French political scientist (born 1964)

Christophe Jaffrelot (born 12 February 1964) is a French political scientist specialising in South Asia, particularly India and Pakistan. He is a professor of South Asian politics and history the Centre d'études et de recherches internationales (CERI) at Sciences Po (Paris), a professor of Indian Politics and Sociology at the India Institute of King's College London, and a Research Director at the Centre national de la recherche scientifique (CNRS).

Critics have questioned aspects of Jaffrelot's interpretation of Hindu nationalism and his analysis of BJP rule and the Modi government's political trajectory.

==Education==
Christophe Jaffrelot is a graduate of the institut d’études politiques (Sciences Po) in Paris, the université de Paris-I Panthéon-Sorbonne, and of the Institut national des langues et civilisations orientales (INALCO). He has a doctorate of political science from Sciences Po in 1991 and has received a post-doctoral Habilitation degree.

==Career and work==
Jaffrelot works at the Centre for Studies in International Relations (CERI)-Sciences Po and has served as its Director from 2000 to 2008.
He is currently a senior research fellow at CNRS and a professor at Sciences Po. He is also a visiting professor at the India Institute, King's College London, and has taught at Columbia University, Yale University, Johns Hopkins University, the Université de Montréal, and as a Global Scholar at Princeton University. Since 2008, he has been a non-resident fellow at the Carnegie Endowment for International Peace.

Jaffrelot was awarded the CNRS Bronze Medal in 1993, has served as editor or editor-in-chief of several scholarly journals on politics and sociology, and is a Permanent Consultant at the Direction de la Prospective of the French Ministry of Foreign Affairs.
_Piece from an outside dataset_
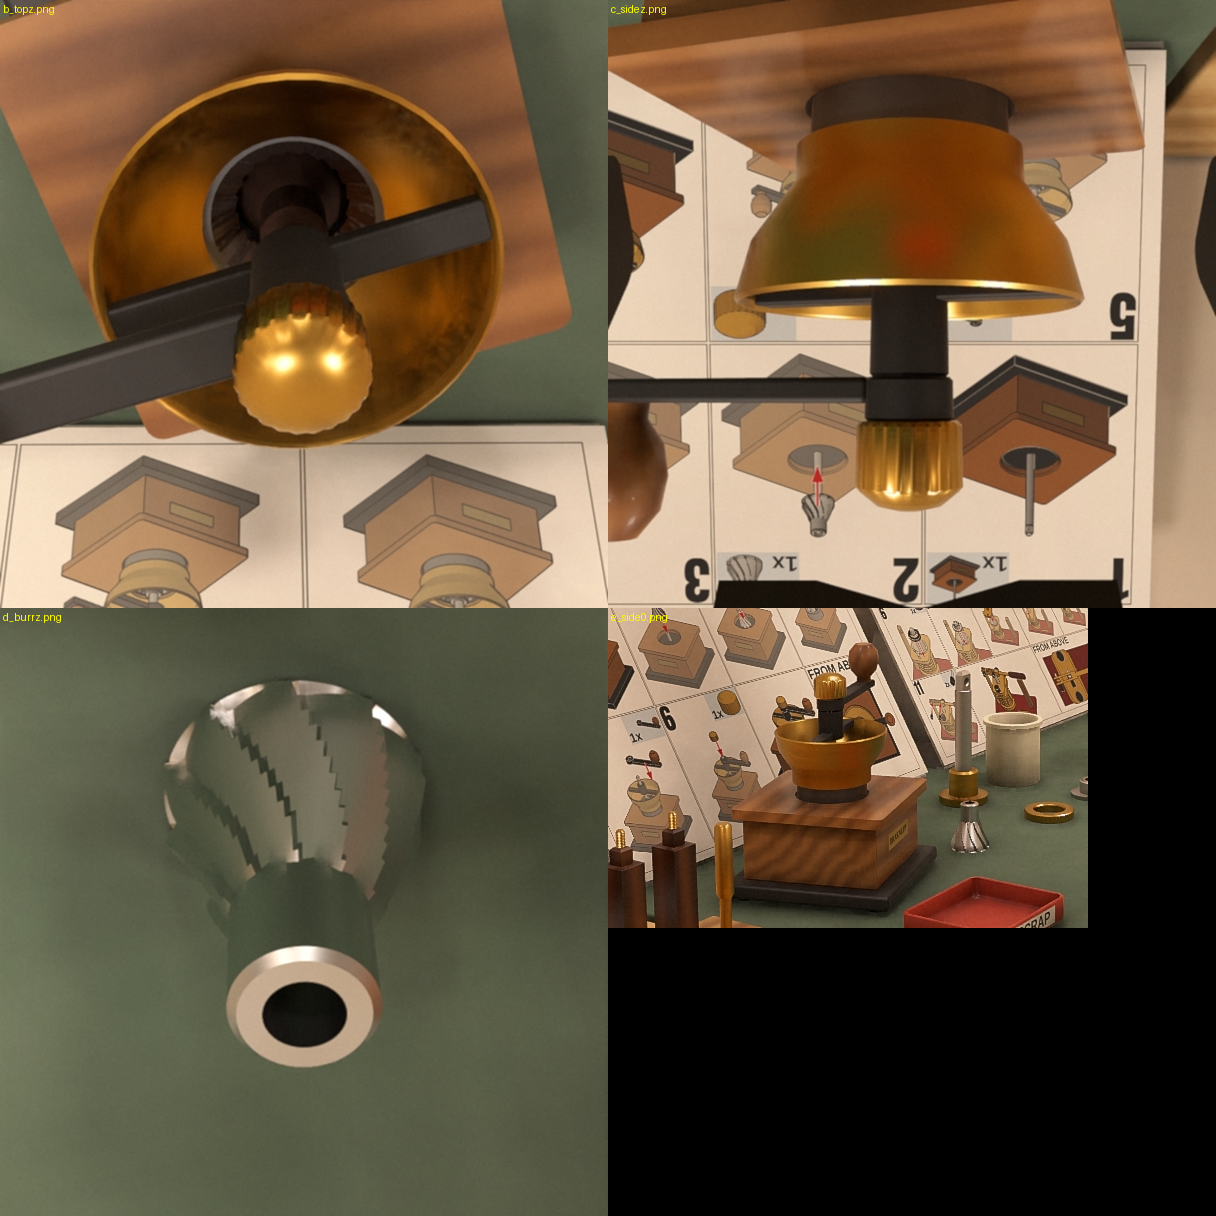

He chairs the scientific council of the six research centers of the French Ministry of Foreign Affairs and CNRS in Asia since 2007. Jaffrelot is the president of the Political Science section of the French National Committee for Scientific Research (CoNRS) since 2012.

Jaffrelot's research is centered on South Asia, particularly India and Pakistan. His publications on India cover aspects of Indian nationalism and democracy, Hindu nationalism, caste mobilisation in politics and ethnic conflicts. Similarly, on Pakistan, his scholarship has focused on Pakistani nationalism, Islamic fundamentalism, Taliban and Kashmir militancy, politics, coups and its history as a rentier state in the context of global geopolitics. His interest in India was kindled when he was still in school, through a philosophy teacher well-versed in Indian philosophy. He visited India when he was 20 and found Indian society interesting in many different ways.
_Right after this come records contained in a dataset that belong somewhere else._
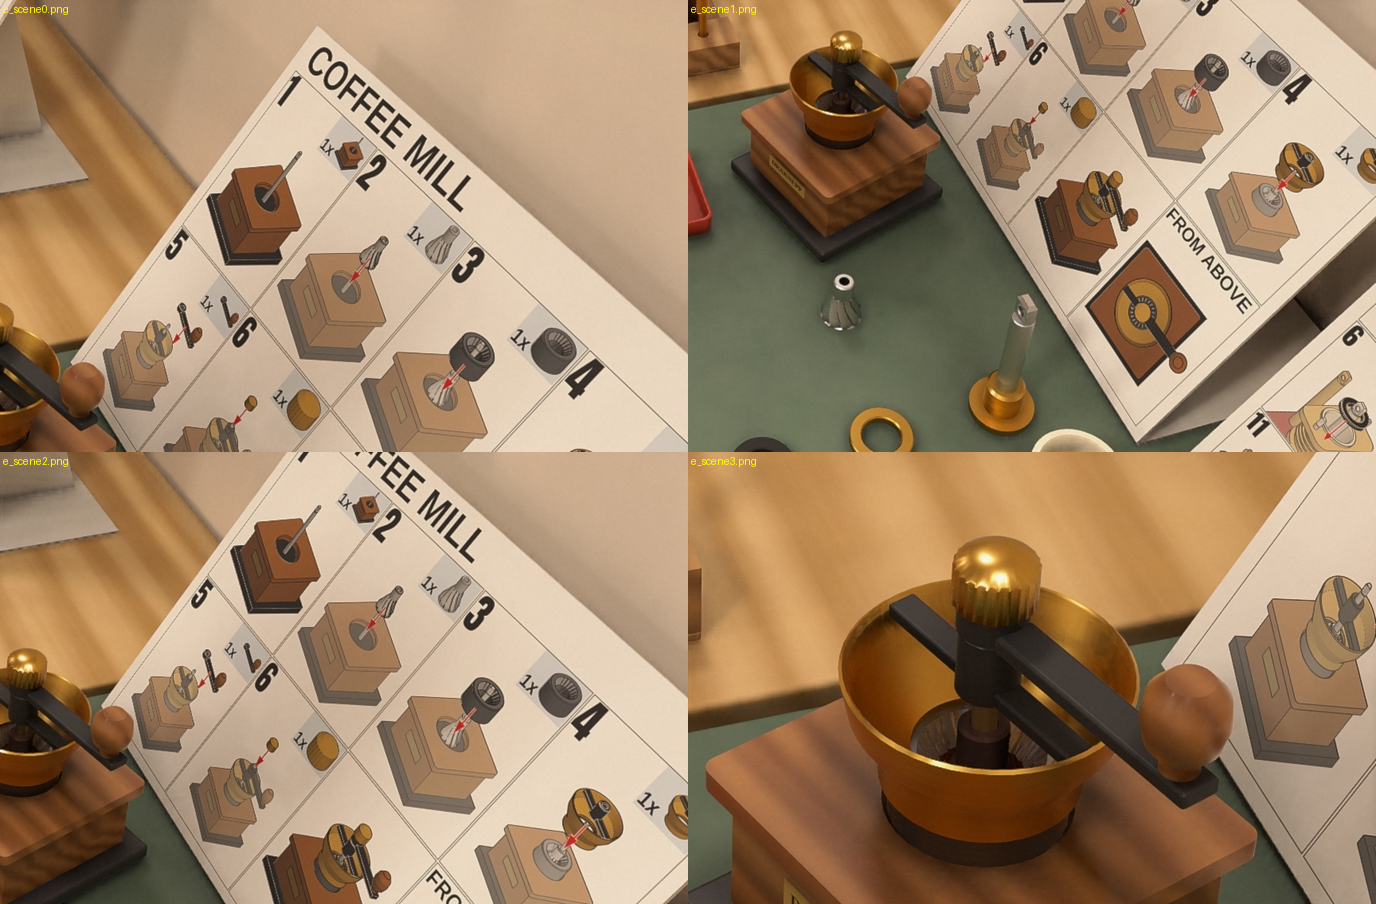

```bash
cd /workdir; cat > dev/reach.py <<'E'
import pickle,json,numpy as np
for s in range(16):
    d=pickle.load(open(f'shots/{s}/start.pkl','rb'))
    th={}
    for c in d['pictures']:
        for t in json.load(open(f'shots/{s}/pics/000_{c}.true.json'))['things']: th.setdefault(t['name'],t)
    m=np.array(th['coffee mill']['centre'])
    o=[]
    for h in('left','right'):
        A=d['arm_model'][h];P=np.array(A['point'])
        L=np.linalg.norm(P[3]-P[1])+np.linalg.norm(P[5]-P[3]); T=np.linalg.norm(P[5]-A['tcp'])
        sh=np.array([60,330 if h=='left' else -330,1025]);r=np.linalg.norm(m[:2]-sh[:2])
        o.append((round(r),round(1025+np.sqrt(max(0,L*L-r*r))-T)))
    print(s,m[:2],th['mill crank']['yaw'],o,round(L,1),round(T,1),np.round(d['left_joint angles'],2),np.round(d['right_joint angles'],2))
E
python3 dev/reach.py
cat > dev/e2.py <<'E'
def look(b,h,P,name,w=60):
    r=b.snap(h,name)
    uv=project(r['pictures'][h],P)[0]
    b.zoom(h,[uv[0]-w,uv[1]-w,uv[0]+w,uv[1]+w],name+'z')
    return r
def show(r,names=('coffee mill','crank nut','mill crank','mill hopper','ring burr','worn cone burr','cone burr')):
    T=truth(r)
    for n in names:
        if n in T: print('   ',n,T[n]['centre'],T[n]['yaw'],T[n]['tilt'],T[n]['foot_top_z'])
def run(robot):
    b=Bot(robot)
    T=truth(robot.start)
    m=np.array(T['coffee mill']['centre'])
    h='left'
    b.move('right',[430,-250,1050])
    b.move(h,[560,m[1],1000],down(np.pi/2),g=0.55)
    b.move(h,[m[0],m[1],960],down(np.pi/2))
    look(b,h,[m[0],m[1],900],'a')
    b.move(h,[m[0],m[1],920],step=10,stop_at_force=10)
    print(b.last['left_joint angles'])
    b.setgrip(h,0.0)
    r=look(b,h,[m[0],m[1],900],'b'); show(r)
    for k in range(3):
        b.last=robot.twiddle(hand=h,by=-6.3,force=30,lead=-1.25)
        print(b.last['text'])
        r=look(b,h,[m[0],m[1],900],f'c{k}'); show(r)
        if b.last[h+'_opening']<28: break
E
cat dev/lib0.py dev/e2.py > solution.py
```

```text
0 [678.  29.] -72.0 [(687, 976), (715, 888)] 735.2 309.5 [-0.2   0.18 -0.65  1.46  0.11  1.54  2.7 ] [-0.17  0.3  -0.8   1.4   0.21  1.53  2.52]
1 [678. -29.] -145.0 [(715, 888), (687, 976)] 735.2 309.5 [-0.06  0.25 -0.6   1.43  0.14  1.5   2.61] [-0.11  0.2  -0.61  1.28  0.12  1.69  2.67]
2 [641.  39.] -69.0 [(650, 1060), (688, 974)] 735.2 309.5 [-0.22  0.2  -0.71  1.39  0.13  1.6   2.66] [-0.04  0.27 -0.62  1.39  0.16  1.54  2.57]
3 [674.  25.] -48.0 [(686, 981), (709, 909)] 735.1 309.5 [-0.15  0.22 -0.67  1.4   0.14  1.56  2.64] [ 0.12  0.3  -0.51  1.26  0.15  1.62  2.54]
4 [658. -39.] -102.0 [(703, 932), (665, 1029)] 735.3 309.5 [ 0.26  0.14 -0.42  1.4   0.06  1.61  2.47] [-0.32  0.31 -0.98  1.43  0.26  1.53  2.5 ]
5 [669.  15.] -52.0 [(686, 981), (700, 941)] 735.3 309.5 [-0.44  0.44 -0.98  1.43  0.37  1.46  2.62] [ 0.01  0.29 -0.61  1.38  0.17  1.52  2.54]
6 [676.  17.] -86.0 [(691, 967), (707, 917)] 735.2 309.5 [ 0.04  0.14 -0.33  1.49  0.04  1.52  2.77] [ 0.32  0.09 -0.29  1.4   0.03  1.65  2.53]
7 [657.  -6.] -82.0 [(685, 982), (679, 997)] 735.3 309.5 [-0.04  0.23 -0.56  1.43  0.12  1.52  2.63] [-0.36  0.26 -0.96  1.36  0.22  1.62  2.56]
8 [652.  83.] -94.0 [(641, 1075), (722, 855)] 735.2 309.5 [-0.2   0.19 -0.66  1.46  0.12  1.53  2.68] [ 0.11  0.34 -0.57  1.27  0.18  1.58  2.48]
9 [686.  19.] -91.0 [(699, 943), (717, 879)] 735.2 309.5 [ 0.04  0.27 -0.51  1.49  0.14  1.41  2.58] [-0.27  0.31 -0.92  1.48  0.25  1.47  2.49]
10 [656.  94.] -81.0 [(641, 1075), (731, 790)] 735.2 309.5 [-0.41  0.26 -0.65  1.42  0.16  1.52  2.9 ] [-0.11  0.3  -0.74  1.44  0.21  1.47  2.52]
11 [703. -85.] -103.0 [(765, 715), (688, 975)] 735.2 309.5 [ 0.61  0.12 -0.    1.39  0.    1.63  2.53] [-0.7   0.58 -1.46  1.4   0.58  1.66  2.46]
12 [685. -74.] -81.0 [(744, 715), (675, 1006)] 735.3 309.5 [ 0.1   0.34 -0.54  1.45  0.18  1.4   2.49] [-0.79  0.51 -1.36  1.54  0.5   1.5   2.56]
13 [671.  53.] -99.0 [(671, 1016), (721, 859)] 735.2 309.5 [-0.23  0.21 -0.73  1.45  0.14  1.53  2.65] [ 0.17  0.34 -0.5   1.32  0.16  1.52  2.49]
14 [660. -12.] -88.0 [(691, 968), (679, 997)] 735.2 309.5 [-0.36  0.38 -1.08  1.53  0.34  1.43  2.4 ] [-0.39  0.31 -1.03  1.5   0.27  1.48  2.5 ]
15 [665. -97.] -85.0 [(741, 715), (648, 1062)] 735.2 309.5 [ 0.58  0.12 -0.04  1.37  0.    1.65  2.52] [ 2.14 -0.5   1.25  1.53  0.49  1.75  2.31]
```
He is the senior editor of the Sciences Po book series, Comparative Politics and International Relations published by C. Hurst & Co. He has been the editor-in-chief of Critique Internationale and serves on the editorial boards of Nations and Nationalism and International Political Sociology. He is also on the editorial board of The Online Encyclopaedia of Mass Violence.

He often writes columns for the Indian Express and The Caravan, and received the Ramnath Goenka Award for Excellence in Journalism.
He was awarded the Brienne Prize for geopolitics by the Defense Ministry of France for his book Le Syndrome Pakistanais.

In 2026, Jaffrelot helped to found the South Asian Studies Observatory of Academic Freedom (SASOAF), a project of the British Association for South Asian Studies.
==Criticism of his scholarship over his interpretation of contemporary India==
===Hindu identity and Hindu nationalism===
Jaffrelot's interpretation of Hindu nationalism has attracted criticism from scholars that the work rested on what he considered “untenable assumptions” concerning Indian culture, Hindu consciousness and identity, and the relationship between early Hindu nationalism and the Indian National Congress. Scholars criticized aspects of his explanation of Hindu nationalist mobilisation as psychologically reductionist and inadequate to the Indian context.
===BJP and Modi government===
Jaffrelot's analysis of the Bharatiya Janata Party and the governments led by Narendra Modi has been characterized by critical interpretation. In Modi's India: Hindu Nationalism and the Rise of Ethnic Democracy, he argues that Modi's governments have moved India toward an “ethnic democracy”, linking Hindu nationalism with national populism and arguing that Muslims and Christians have been increasingly marginalized. The interpretaion of the book has been contested by reviewers. Political scientist Gurharpal Singh criticized his book Modi's India for its limited engagement with earlier scholarship on India as an ethnic democracy and aspects of its theoretical approach, while scholar Melwyn S. Pinto noted its heavy reliance on existing documentation and secondary sources and argued that it lacked sufficient ground research to substantiate its analysis.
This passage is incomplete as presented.